By Saturday, low pressure will form along the front over northeast TX and travel along the front through Arkansas. This is where models differ, not so much on the details of the low as the amount of precipitation that forms ahead of it in the warm sector - or over east AR, west TN, and north MS - during the day Saturday. This precip would be in the form of thunderstorms and, given the strong winds and shear in the atmosphere, some storms could be strong to severe. The two most commonly used models in the mid-range (the American GFS and European ECMWF) have been pretty consistent in their own rights, but offer different solutions. The ECMWF keeps the heaviest precip north of the metro Saturday, while the GFS drops heavy rain on the metro during the day Saturday.
Both models bring rain and thunderstorms through with a pre-frontal trough on Saturday night. Thus, I feel Saturday during daylight hours is the biggest question mark at this point. Late Friday night/early Saturday should be wet and Saturday night will definitely be wet. All rain looks to exit quickly early Sunday morning as the trough moves east.
As for severe weather potential, the Storm Prediction Center (which is the national authority on the topic) places the Mid-South and points southwest, back into central TX, in an elevated risk for severe storms on Saturday, mainly afternoon and nighttime hours.
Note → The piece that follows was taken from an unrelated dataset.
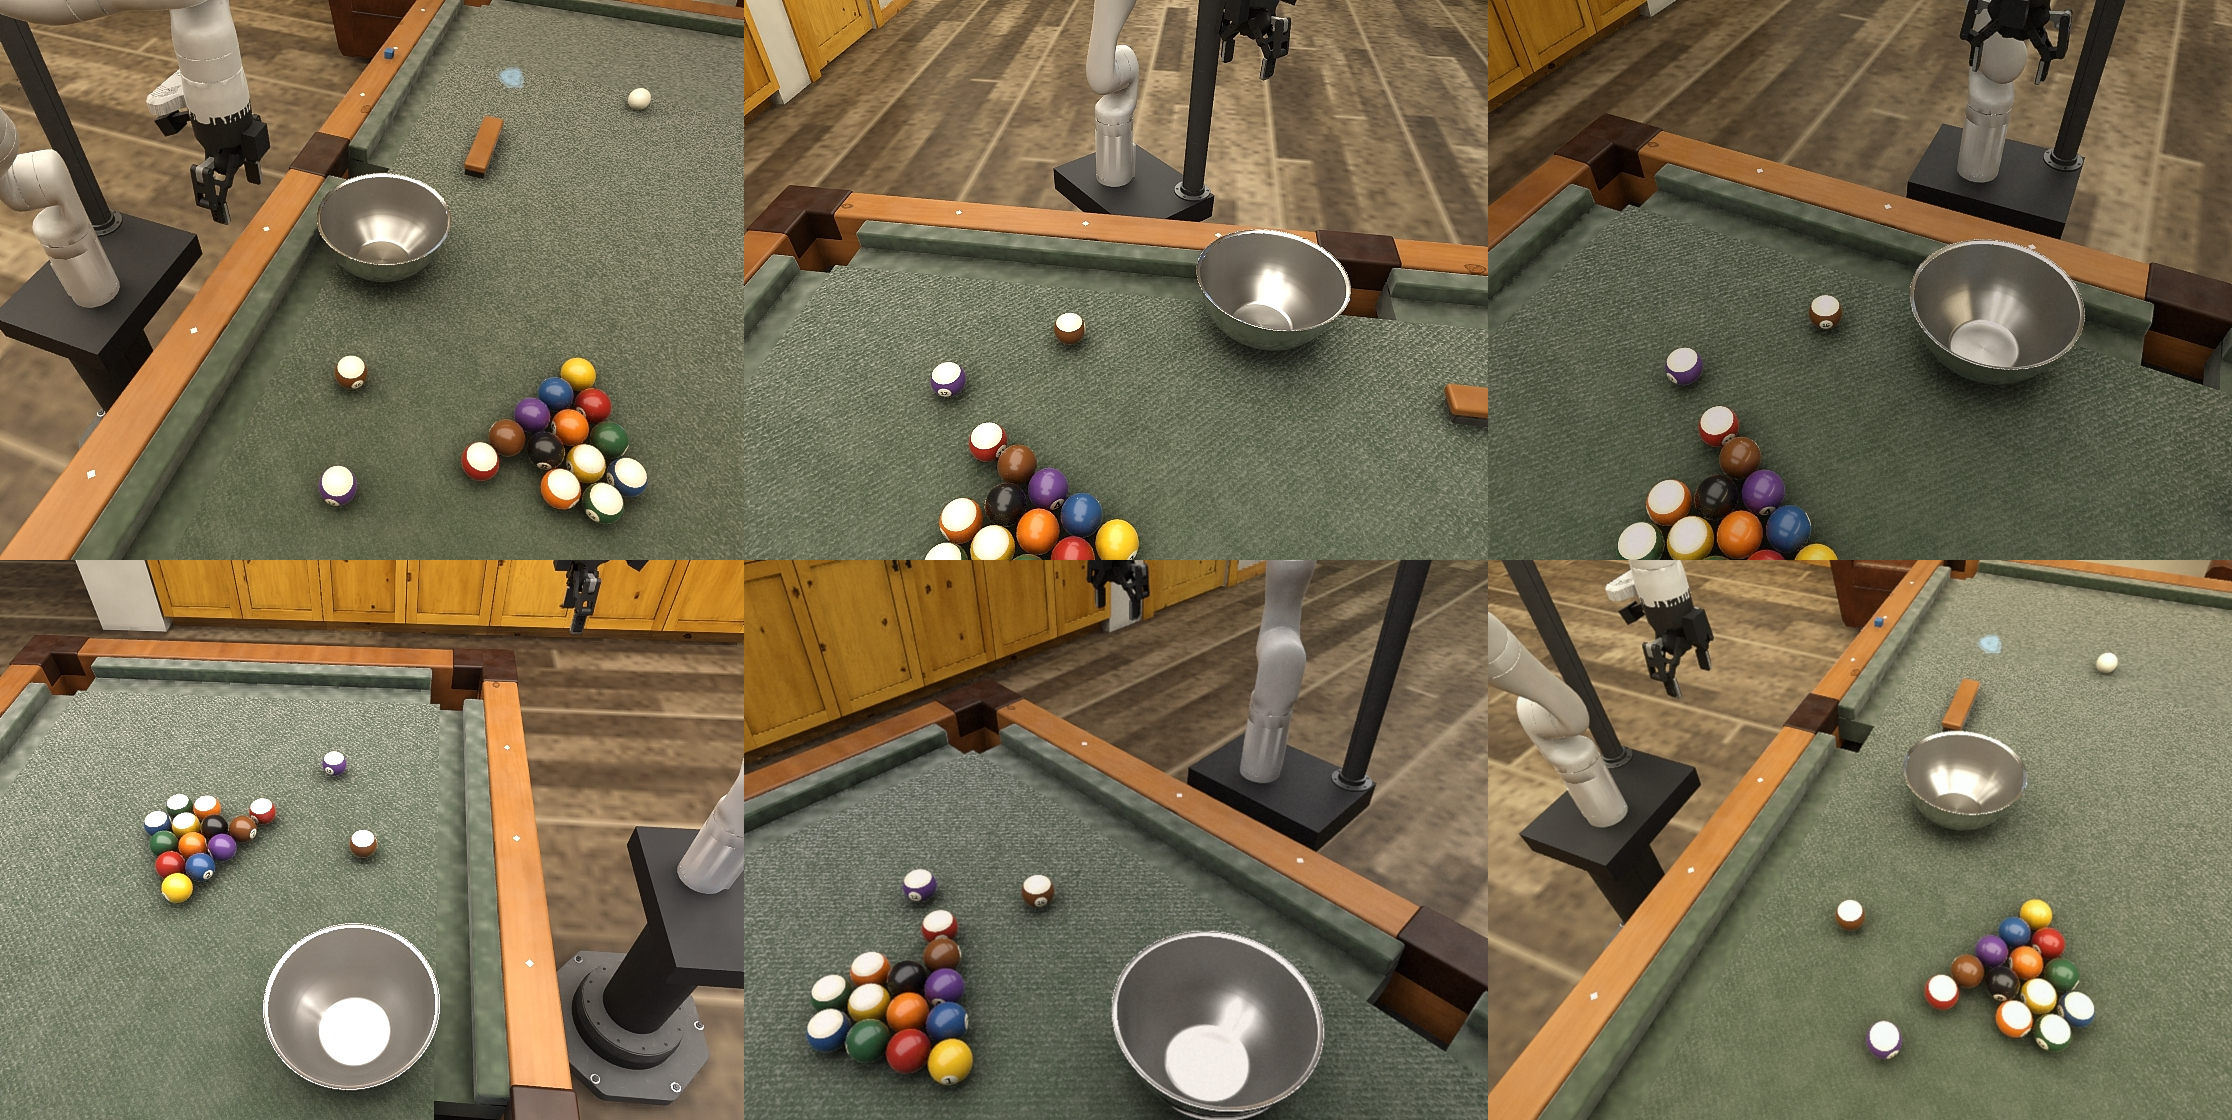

This risk is equivalent to their "Slight Risks" in the shorter term. For me, the biggest question concerns timing of precipitation and degree of instability. In other words, will the precip will be confined to areas northwest of us during the day Saturday when instability would conceivably be at its peak? Or will we get storms to form in the afternoon that could tap into the instability of daytime heating? Also, will there be enough unstable air around after dark Saturday night when thunderstorms are more likely to result in severe weather? At this point, it's too far out to say, but certainly bears watching.
|SPC's Day 4 (Saturday) severe weather outlook - area that bears watching.|
IF severe weather were to occur, the most likely times will be Saturday afternoon into the early overnight hours and the most likely form of severe weather will be damaging straight line wind and a few tornadoes. This will be another so-called "high shear-low instability" event, in which sufficient wind energy and turning of the wind exists to support severe weather and a few tornadoes, but instability could be a limiting factor. One thing we are fairly certain of is that there will be a lot of rain, perhaps up to 2-3", which could cause some flooding. Keep your storm drains clean so water has somewhere to go.
|GFS model (top) and European model (bottom) forecast rain totals through Sunday. The GFS says about 2". The European says 1.5-2". Click for larger image.|
Bottom line: "Off-season" severe weather events typically catch people off-guard due to the "it can't happen this time of year" mentality. There are no guarantees that severe weather will occur, but several of the key ingredients will be in place. Think ahead to where your Saturday plans take you and how you will get severe weather information if it occurs. We'll have more details as the day get closer. Follow us on Facebook or Twitter for additional insight in the next few days and download the MWN mobile app, activating StormWatch+ while you're at it (via the Alerts tab in-app). A "wake-me-up" style audio alert might come in handy if severe weather occurs late Saturday night.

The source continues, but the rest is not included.